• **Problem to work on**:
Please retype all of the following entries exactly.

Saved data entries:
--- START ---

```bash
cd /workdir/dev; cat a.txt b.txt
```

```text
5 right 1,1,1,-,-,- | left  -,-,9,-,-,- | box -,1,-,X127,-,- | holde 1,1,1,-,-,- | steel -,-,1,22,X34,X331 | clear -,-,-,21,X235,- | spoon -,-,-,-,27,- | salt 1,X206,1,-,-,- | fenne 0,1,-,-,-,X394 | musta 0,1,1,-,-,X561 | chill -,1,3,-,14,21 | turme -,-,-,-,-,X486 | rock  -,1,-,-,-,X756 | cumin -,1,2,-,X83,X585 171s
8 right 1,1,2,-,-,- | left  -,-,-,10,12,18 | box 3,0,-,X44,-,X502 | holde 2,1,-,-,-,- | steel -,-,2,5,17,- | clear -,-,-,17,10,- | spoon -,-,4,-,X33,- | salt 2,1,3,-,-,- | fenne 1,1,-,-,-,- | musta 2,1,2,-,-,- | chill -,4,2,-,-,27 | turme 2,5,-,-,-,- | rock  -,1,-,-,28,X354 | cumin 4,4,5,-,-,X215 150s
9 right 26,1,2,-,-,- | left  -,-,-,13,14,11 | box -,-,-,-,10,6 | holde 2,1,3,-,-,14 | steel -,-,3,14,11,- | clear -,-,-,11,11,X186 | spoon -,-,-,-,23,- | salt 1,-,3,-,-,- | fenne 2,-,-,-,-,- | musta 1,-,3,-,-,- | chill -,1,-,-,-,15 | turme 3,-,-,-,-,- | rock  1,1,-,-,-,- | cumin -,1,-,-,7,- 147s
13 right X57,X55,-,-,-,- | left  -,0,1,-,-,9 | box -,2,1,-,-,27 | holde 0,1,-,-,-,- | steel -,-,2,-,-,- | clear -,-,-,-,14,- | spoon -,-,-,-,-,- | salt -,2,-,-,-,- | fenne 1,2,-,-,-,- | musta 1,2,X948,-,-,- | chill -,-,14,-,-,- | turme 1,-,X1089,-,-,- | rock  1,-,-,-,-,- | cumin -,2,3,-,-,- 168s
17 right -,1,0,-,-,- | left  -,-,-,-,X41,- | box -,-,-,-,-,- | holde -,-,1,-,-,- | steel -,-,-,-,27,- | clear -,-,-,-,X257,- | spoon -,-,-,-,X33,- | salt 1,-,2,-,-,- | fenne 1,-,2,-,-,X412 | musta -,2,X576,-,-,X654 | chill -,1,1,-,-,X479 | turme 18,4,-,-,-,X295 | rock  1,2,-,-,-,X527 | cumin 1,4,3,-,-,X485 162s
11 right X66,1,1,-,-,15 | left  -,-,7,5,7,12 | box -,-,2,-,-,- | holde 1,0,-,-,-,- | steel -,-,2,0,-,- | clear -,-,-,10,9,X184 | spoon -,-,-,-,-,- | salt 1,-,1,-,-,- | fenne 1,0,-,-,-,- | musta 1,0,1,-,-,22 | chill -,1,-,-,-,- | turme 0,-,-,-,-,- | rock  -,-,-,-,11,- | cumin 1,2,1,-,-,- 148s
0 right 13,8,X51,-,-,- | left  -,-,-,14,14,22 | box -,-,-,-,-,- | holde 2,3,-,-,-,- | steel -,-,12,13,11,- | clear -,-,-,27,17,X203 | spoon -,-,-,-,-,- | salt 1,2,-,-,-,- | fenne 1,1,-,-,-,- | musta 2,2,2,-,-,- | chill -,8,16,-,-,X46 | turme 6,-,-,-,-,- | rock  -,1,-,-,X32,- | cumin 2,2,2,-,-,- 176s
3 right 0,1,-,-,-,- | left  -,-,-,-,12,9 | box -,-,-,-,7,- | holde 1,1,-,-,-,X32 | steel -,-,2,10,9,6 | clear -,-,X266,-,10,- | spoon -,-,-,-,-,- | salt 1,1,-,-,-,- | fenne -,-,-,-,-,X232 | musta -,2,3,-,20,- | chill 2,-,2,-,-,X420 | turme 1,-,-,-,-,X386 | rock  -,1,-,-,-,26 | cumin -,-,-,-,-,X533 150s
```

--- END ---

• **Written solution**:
```bash
cd /workdir/dev; cat a.txt b.txt
```

```text
5 right 1,1,1,-,-,- | left  -,-,9,-,-,- | box -,1,-,X127,-,- | holde 1,1,1,-,-,- | steel -,-,1,22,X34,X331 | clear -,-,-,21,X235,- | spoon -,-,-,-,27,- | salt 1,X206,1,-,-,- | fenne 0,1,-,-,-,X394 | musta 0,1,1,-,-,X561 | chill -,1,3,-,14,21 | turme -,-,-,-,-,X486 | rock  -,1,-,-,-,X756 | cumin -,1,2,-,X83,X585 171s
8 right 1,1,2,-,-,- | left  -,-,-,10,12,18 | box 3,0,-,X44,-,X502 | holde 2,1,-,-,-,- | steel -,-,2,5,17,- | clear -,-,-,17,10,- | spoon -,-,4,-,X33,- | salt 2,1,3,-,-,- | fenne 1,1,-,-,-,- | musta 2,1,2,-,-,- | chill -,4,2,-,-,27 | turme 2,5,-,-,-,- | rock  -,1,-,-,28,X354 | cumin 4,4,5,-,-,X215 150s
9 right 26,1,2,-,-,- | left  -,-,-,13,14,11 | box -,-,-,-,10,6 | holde 2,1,3,-,-,14 | steel -,-,3,14,11,- | clear -,-,-,11,11,X186 | spoon -,-,-,-,23,- | salt 1,-,3,-,-,- | fenne 2,-,-,-,-,- | musta 1,-,3,-,-,- | chill -,1,-,-,-,15 | turme 3,-,-,-,-,- | rock  1,1,-,-,-,- | cumin -,1,-,-,7,- 147s
13 right X57,X55,-,-,-,- | left  -,0,1,-,-,9 | box -,2,1,-,-,27 | holde 0,1,-,-,-,- | steel -,-,2,-,-,- | clear -,-,-,-,14,- | spoon -,-,-,-,-,- | salt -,2,-,-,-,- | fenne 1,2,-,-,-,- | musta 1,2,X948,-,-,- | chill -,-,14,-,-,- | turme 1,-,X1089,-,-,- | rock  1,-,-,-,-,- | cumin -,2,3,-,-,- 168s
17 right -,1,0,-,-,- | left  -,-,-,-,X41,- | box -,-,-,-,-,- | holde -,-,1,-,-,- | steel -,-,-,-,27,- | clear -,-,-,-,X257,- | spoon -,-,-,-,X33,- | salt 1,-,2,-,-,- | fenne 1,-,2,-,-,X412 | musta -,2,X576,-,-,X654 | chill -,1,1,-,-,X479 | turme 18,4,-,-,-,X295 | rock  1,2,-,-,-,X527 | cumin 1,4,3,-,-,X485 162s
11 right X66,1,1,-,-,15 | left  -,-,7,5,7,12 | box -,-,2,-,-,- | holde 1,0,-,-,-,- | steel -,-,2,0,-,- | clear -,-,-,10,9,X184 | spoon -,-,-,-,-,- | salt 1,-,1,-,-,- | fenne 1,0,-,-,-,- | musta 1,0,1,-,-,22 | chill -,1,-,-,-,- | turme 0,-,-,-,-,- | rock  -,-,-,-,11,- | cumin 1,2,1,-,-,- 148s
0 right 13,8,X51,-,-,- | left  -,-,-,14,14,22 | box -,-,-,-,-,- | holde 2,3,-,-,-,- | steel -,-,12,13,11,- | clear -,-,-,27,17,X203 | spoon -,-,-,-,-,- | salt 1,2,-,-,-,- | fenne 1,1,-,-,-,- | musta 2,2,2,-,-,- | chill -,8,16,-,-,X46 | turme 6,-,-,-,-,- | rock  -,1,-,-,X32,- | cumin 2,2,2,-,-,- 176s
3 right 0,1,-,-,-,- | left  -,-,-,-,12,9 | box -,-,-,-,7,- | holde 1,1,-,-,-,X32 | steel -,-,2,10,9,6 | clear -,-,X266,-,10,- | spoon -,-,-,-,-,- | salt 1,1,-,-,-,- | fenne -,-,-,-,-,X232 | musta -,2,3,-,20,- | chill 2,-,2,-,-,X420 | turme 1,-,-,-,-,X386 | rock  -,1,-,-,-,26 | cumin -,-,-,-,-,X533 150s
```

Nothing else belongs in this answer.